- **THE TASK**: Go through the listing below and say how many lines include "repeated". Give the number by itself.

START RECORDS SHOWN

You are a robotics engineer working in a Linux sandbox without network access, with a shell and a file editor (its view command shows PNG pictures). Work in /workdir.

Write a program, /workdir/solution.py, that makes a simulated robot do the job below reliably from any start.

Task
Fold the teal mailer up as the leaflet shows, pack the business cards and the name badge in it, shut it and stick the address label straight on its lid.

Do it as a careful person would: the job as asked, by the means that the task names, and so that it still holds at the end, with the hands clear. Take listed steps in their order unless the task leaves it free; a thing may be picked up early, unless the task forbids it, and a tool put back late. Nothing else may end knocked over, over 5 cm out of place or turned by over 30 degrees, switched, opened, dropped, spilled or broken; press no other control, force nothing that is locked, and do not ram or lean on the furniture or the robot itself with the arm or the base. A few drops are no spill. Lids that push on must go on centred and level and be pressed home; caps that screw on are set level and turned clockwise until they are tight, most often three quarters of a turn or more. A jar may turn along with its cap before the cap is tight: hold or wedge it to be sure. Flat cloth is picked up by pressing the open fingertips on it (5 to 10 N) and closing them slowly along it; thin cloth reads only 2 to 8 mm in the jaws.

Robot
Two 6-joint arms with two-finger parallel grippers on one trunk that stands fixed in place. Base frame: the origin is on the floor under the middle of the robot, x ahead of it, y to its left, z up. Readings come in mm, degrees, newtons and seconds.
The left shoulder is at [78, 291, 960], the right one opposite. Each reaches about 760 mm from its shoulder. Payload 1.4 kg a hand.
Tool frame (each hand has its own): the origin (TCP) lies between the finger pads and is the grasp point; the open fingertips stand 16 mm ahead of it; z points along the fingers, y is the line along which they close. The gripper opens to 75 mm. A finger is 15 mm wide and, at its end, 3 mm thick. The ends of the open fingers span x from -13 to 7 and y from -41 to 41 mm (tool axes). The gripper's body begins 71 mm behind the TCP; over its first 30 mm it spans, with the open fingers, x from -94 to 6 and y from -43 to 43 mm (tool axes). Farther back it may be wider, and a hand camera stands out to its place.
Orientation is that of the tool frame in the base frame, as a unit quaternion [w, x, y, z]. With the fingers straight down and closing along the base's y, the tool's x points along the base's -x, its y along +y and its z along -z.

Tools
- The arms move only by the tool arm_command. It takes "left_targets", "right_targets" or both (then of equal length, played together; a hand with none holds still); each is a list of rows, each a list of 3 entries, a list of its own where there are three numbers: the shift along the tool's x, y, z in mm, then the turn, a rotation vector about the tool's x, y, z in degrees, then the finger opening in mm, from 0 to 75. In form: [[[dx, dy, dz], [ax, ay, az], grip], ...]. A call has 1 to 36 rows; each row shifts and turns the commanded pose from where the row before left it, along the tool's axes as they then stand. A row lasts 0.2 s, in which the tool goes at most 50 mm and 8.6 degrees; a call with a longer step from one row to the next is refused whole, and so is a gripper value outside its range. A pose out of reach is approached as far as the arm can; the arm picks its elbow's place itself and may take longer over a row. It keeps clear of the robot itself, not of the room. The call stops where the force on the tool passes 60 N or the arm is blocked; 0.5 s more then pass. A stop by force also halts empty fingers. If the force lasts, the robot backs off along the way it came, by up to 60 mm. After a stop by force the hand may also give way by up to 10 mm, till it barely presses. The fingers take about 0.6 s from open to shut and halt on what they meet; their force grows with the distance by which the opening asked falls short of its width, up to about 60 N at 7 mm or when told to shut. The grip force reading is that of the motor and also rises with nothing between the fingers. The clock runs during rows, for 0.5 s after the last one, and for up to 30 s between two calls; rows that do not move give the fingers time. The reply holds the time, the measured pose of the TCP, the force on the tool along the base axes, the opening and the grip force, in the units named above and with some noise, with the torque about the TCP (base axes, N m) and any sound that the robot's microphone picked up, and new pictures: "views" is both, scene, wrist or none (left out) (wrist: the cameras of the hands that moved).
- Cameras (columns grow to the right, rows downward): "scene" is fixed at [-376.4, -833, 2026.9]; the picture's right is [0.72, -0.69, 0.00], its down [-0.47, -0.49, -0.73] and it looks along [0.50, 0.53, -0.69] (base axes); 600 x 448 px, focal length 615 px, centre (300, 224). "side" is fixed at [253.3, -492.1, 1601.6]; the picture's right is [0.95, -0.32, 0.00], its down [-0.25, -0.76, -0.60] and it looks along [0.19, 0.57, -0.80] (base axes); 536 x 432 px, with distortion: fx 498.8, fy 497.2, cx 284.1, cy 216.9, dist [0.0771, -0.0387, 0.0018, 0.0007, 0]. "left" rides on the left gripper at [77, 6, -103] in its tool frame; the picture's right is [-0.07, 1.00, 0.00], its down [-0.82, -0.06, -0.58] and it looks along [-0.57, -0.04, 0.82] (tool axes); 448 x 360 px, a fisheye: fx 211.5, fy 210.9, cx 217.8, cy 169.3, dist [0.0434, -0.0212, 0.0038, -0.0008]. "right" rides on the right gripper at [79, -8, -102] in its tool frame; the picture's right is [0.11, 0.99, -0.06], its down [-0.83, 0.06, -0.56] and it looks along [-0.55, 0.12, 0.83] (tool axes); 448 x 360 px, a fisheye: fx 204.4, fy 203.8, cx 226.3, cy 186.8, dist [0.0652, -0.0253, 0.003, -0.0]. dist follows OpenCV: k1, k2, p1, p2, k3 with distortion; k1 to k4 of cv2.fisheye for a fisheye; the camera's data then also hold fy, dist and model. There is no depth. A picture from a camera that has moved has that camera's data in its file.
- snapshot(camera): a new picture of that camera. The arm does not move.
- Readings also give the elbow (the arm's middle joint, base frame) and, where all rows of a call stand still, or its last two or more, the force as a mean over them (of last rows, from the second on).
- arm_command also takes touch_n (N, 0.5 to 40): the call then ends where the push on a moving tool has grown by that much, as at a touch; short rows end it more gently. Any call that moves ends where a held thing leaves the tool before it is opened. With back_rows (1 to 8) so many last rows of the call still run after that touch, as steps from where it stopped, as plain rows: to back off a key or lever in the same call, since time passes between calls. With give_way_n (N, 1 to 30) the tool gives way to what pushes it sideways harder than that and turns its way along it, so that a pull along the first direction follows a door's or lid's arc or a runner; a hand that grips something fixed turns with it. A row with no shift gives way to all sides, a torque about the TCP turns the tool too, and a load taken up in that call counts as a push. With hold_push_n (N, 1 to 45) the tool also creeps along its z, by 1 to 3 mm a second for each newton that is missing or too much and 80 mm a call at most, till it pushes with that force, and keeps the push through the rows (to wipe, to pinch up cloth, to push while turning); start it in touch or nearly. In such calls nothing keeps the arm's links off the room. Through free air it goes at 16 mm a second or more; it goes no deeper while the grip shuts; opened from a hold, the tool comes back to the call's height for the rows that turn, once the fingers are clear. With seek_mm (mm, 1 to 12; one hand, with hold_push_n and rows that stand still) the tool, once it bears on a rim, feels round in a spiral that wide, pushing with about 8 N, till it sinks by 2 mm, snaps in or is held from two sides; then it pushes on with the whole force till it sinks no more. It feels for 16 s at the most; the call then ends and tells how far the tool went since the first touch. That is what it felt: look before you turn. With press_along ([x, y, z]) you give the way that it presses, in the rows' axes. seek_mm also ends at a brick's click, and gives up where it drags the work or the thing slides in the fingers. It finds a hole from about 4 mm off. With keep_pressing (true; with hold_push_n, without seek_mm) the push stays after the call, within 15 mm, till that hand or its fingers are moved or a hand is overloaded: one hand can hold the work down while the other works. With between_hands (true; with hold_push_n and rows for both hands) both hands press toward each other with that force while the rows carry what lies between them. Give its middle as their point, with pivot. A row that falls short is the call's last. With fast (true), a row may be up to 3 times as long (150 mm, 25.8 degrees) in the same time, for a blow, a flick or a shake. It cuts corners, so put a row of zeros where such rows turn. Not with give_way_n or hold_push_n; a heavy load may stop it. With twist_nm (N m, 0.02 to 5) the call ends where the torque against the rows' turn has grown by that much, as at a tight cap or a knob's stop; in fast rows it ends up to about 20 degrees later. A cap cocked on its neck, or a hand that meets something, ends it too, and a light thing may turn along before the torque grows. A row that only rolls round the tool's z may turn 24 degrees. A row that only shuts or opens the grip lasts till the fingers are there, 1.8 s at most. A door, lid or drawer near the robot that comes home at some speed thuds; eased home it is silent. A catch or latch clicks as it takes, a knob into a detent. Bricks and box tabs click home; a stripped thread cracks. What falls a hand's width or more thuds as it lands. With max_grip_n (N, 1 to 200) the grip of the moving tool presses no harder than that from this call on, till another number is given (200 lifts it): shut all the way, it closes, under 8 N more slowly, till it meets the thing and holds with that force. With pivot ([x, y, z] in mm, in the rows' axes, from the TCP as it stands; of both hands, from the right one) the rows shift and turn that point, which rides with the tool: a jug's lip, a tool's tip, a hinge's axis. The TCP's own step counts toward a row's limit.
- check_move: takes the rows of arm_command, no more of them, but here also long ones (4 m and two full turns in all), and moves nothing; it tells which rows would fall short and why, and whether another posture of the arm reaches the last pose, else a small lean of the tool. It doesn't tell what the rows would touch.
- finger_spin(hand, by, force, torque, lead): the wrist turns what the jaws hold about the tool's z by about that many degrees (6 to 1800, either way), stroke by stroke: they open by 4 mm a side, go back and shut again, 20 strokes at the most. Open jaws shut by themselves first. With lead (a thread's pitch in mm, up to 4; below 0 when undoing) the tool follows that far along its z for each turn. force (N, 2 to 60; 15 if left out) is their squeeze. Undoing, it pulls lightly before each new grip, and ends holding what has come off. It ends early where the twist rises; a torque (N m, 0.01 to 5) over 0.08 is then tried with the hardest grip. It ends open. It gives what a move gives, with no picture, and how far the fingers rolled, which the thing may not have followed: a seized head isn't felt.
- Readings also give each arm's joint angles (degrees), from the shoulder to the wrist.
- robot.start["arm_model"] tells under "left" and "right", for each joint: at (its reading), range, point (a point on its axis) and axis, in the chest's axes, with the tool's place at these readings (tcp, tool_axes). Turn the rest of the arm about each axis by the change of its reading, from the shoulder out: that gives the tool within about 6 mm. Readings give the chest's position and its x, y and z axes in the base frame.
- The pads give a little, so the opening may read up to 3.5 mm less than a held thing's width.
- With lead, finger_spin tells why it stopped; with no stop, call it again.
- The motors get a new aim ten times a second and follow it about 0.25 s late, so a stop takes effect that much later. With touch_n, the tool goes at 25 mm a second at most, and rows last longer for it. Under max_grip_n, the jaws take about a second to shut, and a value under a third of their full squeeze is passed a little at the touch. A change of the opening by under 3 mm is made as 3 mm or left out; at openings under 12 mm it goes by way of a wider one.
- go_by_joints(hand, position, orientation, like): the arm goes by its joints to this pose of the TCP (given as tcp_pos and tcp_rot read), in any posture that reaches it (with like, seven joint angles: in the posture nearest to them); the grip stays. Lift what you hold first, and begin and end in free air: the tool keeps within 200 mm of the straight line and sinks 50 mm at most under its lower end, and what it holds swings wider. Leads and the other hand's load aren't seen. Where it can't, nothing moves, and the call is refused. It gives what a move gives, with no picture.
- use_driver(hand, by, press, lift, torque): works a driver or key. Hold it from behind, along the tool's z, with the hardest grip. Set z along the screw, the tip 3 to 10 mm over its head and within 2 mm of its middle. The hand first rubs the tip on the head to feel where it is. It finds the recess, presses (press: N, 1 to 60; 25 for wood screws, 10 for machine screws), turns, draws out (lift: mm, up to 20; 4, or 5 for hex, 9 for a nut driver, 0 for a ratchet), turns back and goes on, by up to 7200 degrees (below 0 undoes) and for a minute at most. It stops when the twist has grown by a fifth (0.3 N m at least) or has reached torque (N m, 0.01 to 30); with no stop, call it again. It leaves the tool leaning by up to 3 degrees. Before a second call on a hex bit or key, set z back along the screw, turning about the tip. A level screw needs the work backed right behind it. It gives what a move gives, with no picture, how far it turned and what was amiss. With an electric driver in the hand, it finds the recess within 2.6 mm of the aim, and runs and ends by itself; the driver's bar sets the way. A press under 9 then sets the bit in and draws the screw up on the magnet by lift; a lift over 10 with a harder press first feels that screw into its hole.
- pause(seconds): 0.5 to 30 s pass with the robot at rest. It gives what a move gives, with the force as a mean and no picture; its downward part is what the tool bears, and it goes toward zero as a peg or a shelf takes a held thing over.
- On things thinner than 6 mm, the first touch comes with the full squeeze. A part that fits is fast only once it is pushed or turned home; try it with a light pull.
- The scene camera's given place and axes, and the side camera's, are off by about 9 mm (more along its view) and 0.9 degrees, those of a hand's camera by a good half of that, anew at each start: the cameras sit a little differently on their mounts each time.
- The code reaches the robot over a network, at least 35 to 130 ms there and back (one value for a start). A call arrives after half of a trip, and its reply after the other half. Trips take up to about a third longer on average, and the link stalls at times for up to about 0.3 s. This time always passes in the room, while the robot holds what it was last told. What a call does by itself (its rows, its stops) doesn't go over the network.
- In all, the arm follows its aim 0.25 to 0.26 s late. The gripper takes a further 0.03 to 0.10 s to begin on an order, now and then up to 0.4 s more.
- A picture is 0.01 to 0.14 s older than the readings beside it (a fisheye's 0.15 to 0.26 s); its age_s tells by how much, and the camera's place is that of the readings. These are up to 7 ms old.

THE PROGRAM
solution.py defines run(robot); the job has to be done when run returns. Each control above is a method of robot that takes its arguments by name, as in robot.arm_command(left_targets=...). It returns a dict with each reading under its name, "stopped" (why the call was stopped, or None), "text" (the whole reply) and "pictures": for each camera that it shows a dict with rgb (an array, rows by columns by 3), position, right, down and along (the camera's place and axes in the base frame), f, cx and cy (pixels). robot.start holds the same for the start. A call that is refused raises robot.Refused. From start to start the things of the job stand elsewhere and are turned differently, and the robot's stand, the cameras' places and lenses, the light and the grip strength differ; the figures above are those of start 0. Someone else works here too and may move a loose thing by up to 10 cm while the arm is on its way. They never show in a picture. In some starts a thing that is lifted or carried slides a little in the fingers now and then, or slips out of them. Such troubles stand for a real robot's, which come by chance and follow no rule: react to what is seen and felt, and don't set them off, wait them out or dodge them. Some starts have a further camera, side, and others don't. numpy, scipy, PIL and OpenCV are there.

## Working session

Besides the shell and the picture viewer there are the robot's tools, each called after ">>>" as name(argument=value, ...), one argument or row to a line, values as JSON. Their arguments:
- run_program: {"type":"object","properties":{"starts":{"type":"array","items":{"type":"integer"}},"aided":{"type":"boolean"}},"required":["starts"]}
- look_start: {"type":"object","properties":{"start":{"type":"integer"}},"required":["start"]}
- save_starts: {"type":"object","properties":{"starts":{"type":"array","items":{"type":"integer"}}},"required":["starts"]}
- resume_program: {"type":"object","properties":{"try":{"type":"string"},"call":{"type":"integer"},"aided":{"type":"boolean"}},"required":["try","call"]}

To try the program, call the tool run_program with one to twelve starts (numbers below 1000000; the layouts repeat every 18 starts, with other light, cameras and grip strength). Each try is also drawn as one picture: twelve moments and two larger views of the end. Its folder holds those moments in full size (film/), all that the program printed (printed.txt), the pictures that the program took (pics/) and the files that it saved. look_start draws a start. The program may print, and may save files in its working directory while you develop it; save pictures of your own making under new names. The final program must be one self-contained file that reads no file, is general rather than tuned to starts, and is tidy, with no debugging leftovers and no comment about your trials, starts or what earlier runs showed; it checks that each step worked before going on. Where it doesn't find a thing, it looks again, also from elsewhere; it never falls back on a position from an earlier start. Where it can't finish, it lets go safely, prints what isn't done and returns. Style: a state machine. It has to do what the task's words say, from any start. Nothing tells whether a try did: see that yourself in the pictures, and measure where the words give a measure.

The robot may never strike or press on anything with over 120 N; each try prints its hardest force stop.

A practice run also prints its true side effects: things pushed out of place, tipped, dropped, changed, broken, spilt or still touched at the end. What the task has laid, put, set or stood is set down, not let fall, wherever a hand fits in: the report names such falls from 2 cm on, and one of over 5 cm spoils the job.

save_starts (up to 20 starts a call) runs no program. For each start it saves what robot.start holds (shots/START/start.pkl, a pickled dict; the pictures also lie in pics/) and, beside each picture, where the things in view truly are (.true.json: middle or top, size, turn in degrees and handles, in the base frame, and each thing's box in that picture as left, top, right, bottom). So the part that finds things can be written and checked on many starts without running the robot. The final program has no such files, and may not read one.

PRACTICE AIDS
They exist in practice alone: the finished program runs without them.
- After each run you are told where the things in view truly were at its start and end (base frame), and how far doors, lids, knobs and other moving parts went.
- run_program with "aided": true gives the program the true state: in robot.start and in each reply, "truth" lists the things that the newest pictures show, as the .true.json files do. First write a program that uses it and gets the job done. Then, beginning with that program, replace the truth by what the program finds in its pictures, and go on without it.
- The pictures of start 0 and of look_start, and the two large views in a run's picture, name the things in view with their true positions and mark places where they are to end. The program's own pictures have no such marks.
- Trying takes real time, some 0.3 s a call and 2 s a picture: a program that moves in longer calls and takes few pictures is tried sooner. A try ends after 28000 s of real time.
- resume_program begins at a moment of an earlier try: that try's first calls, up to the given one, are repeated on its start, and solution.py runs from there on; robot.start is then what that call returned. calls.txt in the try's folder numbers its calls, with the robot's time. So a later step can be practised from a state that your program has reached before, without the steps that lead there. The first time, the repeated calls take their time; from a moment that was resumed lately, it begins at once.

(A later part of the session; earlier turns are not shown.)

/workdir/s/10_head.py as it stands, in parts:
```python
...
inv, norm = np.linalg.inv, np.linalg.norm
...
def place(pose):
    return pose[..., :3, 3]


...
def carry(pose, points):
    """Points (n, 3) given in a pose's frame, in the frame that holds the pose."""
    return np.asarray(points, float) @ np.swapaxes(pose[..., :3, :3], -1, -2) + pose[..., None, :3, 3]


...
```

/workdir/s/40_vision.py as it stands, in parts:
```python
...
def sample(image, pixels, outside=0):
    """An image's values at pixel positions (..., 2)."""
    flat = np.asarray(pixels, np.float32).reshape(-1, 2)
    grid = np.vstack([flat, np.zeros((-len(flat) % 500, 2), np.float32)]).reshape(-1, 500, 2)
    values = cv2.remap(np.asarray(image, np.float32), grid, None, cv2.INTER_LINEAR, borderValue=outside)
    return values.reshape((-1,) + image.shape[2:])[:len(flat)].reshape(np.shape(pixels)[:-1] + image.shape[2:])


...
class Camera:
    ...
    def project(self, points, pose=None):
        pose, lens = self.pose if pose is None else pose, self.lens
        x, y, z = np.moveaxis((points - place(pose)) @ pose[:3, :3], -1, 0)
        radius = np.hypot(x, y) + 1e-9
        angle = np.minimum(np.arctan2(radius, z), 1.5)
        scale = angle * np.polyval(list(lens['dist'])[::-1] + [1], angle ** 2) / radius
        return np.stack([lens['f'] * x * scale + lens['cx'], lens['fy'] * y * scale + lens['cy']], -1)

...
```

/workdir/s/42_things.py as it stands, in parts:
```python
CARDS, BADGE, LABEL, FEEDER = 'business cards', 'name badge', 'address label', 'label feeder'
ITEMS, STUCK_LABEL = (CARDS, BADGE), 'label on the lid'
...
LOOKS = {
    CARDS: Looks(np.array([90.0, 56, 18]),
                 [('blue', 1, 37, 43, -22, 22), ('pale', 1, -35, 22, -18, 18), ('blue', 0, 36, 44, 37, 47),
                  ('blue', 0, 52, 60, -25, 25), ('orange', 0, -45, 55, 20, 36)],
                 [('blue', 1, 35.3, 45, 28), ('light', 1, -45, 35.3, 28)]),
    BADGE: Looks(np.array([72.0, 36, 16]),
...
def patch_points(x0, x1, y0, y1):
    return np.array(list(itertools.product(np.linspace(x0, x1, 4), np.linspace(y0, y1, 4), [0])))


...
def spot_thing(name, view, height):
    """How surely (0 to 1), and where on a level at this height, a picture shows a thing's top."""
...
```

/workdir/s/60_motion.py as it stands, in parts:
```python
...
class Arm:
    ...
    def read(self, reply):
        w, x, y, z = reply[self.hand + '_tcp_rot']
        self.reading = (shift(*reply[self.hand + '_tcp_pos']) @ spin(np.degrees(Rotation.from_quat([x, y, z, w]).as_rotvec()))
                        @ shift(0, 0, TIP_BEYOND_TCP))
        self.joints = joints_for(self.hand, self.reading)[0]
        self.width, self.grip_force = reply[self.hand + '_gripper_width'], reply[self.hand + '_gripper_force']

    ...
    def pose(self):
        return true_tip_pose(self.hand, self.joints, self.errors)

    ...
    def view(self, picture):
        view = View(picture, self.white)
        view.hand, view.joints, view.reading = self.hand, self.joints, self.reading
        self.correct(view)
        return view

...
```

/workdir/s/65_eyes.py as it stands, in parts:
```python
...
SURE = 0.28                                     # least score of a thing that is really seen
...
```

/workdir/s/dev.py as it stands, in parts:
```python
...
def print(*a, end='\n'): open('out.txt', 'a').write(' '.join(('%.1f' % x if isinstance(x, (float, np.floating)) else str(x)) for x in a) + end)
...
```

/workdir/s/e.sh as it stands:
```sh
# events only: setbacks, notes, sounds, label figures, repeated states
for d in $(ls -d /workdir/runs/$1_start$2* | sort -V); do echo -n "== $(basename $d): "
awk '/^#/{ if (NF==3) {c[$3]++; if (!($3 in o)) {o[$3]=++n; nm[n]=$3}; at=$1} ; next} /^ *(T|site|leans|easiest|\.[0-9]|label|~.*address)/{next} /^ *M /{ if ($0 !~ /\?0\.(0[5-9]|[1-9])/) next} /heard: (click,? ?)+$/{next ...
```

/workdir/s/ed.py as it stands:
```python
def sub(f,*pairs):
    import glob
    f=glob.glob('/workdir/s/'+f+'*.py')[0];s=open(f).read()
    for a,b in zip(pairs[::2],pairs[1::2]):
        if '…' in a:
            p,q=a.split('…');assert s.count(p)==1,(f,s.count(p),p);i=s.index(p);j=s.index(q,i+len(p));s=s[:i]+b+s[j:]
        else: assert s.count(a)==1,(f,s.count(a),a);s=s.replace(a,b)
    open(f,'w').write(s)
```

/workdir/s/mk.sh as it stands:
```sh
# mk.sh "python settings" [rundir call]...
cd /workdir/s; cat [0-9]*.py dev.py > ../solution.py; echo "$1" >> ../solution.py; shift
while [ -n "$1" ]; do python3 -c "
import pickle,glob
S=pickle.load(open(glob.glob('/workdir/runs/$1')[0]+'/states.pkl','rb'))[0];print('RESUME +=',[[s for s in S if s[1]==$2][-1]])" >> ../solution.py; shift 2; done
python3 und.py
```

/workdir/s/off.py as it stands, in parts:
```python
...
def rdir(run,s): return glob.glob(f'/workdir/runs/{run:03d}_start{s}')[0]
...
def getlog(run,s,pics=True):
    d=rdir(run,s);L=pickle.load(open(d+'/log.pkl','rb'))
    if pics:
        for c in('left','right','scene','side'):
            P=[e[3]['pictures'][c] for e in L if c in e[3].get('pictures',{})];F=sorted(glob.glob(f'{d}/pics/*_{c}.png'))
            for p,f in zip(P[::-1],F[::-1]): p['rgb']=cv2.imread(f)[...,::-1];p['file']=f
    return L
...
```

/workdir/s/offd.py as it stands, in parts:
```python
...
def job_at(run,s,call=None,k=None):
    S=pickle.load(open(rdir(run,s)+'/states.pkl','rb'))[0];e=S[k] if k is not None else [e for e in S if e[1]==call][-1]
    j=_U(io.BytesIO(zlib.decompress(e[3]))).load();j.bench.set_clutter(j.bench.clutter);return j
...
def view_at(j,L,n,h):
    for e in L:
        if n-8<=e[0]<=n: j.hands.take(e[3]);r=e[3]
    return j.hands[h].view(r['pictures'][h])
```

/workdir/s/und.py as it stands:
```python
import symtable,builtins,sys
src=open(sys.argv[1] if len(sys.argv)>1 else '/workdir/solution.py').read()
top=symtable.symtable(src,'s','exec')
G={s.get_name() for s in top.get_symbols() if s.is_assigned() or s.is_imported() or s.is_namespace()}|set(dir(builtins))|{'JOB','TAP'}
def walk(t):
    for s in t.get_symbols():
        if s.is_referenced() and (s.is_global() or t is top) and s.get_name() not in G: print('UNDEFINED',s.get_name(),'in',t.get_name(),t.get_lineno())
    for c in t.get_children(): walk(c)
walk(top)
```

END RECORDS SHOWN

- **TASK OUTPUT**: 2